Lemon Blueberry Cake Ingredients and Substitutes

  • Cake flour: Recipe originally called for cake flour and all-purpose flour but has been modified to cake flour only for a fluffier cake that can also include more moisture in the recipe. If needed, you can use 2 1/2 cups all-purpose flour plus 6 Tbsp cornstarch in this recipe.
  • Baking powder and baking soda: The combination of both leavening agents works well here.
  • Salt: Just regular table salt is used here.
  • Granulated sugar: Cake is fairly sweet as traditional cakes are intended to be.

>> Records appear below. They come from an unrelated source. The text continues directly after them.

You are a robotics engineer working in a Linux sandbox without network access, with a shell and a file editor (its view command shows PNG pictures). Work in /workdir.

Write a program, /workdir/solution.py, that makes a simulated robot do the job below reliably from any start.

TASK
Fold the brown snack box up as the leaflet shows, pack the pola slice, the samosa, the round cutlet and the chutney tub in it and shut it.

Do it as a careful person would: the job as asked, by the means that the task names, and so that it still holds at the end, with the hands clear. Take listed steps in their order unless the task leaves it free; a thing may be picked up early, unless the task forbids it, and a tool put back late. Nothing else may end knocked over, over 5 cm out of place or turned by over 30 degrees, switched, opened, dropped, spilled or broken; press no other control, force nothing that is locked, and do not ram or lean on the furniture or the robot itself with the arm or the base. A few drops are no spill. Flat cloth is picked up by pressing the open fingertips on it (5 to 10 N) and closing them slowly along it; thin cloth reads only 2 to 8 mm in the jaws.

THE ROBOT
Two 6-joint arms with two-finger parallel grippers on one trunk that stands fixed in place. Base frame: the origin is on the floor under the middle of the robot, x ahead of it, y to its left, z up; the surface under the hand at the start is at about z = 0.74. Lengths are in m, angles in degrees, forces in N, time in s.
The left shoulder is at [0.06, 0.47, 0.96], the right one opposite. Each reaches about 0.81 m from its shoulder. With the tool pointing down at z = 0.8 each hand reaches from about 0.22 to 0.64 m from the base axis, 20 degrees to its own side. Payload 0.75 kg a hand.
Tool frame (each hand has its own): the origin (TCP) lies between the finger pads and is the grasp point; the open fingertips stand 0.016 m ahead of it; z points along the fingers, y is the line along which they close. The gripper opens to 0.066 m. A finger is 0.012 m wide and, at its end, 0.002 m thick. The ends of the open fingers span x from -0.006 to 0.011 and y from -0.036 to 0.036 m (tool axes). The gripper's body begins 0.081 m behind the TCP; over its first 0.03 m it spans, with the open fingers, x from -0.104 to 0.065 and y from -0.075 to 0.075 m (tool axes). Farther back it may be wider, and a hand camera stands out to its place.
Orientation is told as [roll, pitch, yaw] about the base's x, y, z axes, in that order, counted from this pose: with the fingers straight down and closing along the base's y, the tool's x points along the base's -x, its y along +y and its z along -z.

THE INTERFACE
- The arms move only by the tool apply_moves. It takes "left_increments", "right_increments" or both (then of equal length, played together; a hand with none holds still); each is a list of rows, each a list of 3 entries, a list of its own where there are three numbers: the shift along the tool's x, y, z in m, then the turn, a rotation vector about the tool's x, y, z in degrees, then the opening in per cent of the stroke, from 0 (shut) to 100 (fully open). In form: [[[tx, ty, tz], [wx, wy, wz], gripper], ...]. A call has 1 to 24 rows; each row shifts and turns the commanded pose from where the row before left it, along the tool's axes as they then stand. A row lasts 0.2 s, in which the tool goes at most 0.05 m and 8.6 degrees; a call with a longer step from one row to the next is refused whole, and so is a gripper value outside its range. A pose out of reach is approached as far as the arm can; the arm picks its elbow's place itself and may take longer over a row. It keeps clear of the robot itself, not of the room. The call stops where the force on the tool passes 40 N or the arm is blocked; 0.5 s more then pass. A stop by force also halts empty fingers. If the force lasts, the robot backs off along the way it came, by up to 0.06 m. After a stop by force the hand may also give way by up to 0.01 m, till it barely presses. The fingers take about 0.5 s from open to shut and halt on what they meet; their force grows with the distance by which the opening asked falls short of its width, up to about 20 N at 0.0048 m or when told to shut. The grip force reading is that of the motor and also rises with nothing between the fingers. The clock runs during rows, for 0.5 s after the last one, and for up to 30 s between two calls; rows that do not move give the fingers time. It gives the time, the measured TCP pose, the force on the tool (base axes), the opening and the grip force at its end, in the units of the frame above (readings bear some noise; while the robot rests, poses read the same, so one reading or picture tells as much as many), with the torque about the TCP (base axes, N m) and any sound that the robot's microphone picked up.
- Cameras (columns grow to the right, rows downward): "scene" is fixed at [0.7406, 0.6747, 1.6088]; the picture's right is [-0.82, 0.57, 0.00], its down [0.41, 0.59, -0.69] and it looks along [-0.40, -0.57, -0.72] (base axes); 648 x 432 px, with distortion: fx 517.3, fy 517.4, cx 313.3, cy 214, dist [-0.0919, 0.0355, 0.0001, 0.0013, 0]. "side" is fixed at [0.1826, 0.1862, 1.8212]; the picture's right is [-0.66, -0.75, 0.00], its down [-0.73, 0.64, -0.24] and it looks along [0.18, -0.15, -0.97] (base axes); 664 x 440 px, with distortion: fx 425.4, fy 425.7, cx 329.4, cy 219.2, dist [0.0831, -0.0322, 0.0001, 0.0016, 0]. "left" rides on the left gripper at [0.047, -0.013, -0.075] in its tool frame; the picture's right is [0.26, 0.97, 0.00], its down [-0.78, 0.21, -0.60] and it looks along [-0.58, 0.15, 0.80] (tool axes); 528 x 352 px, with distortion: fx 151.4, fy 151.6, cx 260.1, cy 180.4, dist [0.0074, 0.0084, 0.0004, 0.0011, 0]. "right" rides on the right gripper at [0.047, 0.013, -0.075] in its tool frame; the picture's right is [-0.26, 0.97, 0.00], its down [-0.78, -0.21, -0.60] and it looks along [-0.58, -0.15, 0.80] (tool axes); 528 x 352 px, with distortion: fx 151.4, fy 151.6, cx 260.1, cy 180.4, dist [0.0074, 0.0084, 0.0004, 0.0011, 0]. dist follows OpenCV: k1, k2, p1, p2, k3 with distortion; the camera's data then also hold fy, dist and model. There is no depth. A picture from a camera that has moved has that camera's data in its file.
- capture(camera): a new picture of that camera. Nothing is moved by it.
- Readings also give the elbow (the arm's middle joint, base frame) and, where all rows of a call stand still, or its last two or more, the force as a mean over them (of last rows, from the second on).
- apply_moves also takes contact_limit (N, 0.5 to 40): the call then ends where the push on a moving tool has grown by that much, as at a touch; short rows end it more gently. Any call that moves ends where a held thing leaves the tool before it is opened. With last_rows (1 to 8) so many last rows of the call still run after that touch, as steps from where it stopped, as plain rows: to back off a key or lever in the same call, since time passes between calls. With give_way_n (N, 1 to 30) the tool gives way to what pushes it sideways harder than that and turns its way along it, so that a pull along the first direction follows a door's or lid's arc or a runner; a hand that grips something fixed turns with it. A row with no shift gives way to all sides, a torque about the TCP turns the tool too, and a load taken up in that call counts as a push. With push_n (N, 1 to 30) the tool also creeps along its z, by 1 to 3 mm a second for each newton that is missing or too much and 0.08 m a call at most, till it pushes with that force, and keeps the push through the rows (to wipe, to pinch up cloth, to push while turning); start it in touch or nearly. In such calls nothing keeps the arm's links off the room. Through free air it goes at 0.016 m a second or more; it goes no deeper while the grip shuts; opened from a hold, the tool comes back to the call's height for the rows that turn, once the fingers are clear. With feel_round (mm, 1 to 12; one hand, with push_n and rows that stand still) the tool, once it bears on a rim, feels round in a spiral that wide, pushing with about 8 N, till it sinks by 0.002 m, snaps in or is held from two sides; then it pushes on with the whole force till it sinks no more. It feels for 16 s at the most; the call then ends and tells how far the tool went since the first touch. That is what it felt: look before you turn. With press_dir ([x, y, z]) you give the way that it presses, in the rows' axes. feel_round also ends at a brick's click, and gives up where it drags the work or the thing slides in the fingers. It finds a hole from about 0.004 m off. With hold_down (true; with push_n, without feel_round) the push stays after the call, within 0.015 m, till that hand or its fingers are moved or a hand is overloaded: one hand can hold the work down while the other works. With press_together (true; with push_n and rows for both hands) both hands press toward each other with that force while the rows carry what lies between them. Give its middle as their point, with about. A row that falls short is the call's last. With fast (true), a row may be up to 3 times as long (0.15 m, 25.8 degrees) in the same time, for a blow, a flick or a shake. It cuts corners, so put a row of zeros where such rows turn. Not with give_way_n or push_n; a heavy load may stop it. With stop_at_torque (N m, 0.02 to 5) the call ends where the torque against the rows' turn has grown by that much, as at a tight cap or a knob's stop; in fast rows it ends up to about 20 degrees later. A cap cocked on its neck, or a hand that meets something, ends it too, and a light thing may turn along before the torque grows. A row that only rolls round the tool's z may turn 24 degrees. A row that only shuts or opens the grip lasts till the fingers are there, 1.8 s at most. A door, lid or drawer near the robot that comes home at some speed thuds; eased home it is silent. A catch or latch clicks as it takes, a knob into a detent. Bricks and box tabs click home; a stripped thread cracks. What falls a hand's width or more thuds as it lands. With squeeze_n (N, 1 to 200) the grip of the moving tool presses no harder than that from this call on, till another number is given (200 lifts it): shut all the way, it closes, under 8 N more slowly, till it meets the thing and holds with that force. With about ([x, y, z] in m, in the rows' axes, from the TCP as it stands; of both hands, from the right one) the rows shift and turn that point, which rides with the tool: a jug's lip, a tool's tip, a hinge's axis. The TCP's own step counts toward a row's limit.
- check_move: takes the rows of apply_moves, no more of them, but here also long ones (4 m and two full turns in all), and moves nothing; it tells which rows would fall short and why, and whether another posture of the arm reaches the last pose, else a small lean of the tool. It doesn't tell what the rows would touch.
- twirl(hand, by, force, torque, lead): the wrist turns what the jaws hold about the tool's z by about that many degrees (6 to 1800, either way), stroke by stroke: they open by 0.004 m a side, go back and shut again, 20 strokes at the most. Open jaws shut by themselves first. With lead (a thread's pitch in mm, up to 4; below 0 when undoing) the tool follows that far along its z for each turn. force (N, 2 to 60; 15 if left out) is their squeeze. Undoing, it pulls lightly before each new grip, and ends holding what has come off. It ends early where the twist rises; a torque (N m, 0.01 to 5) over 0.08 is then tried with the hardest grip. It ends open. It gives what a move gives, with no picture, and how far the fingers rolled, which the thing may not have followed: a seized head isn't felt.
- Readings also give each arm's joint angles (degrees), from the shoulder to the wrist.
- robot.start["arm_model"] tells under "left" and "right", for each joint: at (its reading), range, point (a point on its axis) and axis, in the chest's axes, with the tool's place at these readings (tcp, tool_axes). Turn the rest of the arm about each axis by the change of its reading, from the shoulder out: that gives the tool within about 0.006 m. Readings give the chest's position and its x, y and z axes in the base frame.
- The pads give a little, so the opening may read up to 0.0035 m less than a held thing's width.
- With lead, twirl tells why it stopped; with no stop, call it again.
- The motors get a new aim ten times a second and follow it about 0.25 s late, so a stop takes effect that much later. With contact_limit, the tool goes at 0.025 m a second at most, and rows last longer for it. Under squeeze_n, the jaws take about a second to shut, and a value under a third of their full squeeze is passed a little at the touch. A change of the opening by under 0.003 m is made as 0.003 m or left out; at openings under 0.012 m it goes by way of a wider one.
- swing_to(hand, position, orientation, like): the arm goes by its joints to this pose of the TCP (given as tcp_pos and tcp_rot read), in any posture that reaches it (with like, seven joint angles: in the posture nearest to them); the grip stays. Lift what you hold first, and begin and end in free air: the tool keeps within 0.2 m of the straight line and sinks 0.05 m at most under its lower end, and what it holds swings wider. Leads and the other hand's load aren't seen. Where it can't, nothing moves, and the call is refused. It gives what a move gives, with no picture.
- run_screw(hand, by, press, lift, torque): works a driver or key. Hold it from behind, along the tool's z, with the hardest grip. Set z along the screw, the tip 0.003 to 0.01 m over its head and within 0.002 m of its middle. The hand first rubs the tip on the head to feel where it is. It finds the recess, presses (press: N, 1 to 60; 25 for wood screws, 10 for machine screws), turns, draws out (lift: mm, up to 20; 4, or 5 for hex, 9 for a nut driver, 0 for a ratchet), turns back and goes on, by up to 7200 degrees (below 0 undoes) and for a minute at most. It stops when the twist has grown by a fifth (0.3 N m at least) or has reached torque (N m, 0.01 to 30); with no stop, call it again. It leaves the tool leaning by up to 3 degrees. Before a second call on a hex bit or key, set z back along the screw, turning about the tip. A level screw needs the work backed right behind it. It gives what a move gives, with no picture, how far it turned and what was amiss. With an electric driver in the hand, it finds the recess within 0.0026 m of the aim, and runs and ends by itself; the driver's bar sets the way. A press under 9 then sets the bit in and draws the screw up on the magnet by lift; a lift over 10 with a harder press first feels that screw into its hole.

For those of you who don’t like a lot of sweet, it can be reduced to 1 1/4 cups sugar.
  • Unsalted butter: Salted butter may be substituted, just omit salt from the recipe if using salted butter.
  • Lemons: You’ll use both the zest and juice in the recipe, so don’t forget to zest before cutting them open to juice them.
  • Eggs: These help bind the cake ingredients, I don’t recommend substitutions unless there’s a special dietary need.
  • Vanilla extract: Vanilla bean paste would work great as well.
  • Milk: Whole milk is recommended here for best results, but canned light coconut milk should work too.
  • Sour cream: Whole Greek yogurt should work as well. This is the key to the moist texture.
  • Fresh blueberries: Raspberries would be tasty here too.
  • Cream cheese: For a frosting that’s not runny, keep this cool.
  • Powdered sugar: This very fine sugar is essential for a smooth frosting.

Steps of making lemon blueberry cake batter in a stand mixer bowl. Finishing lemon blueberry cake batter and pouring into cake pans.

How to Make Lemon Blueberry Cake

  1. Prepare pans: Grease and flour two (9-inch) round baking pans and place parchment paper on the bottom. Grease parchment paper.
  2. Heat oven: Preheat oven to 350 degrees.
  3. Sift, whisk dry ingredients: Sift the flour into a large bowl. Whisk in baking powder, baking soda and salt.
  4. Whip butter, sugar and zest: In the bowl of an electric stand mixer, whip together the butter, sugar and lemon zest at medium speed until pale and fluffy.
  5. Blend in eggs: Mix in eggs one at a time, then mix in vanilla extract. Add eggs and extracts to butter mixture and mix to combine.
  6. Pour milk into measuring cup, then stir in the sour cream and lemon juice.
  7. Mix in flour and milk mixtures: Add the 1/3 flour mixture and 1/2 the milk mixture to the butter mixture, alternating in batches between the two.
  8. Add blueberries: Fold the blueberries into the cake batter, then divide the batter between the two pans.
  9. Bake til set: Bake cakes until toothpick inserted into center comes out clean.
  10. Frost: While the cakes cool on a wire rack, make the cream cheese frosting. Frost the cake once completely cooled.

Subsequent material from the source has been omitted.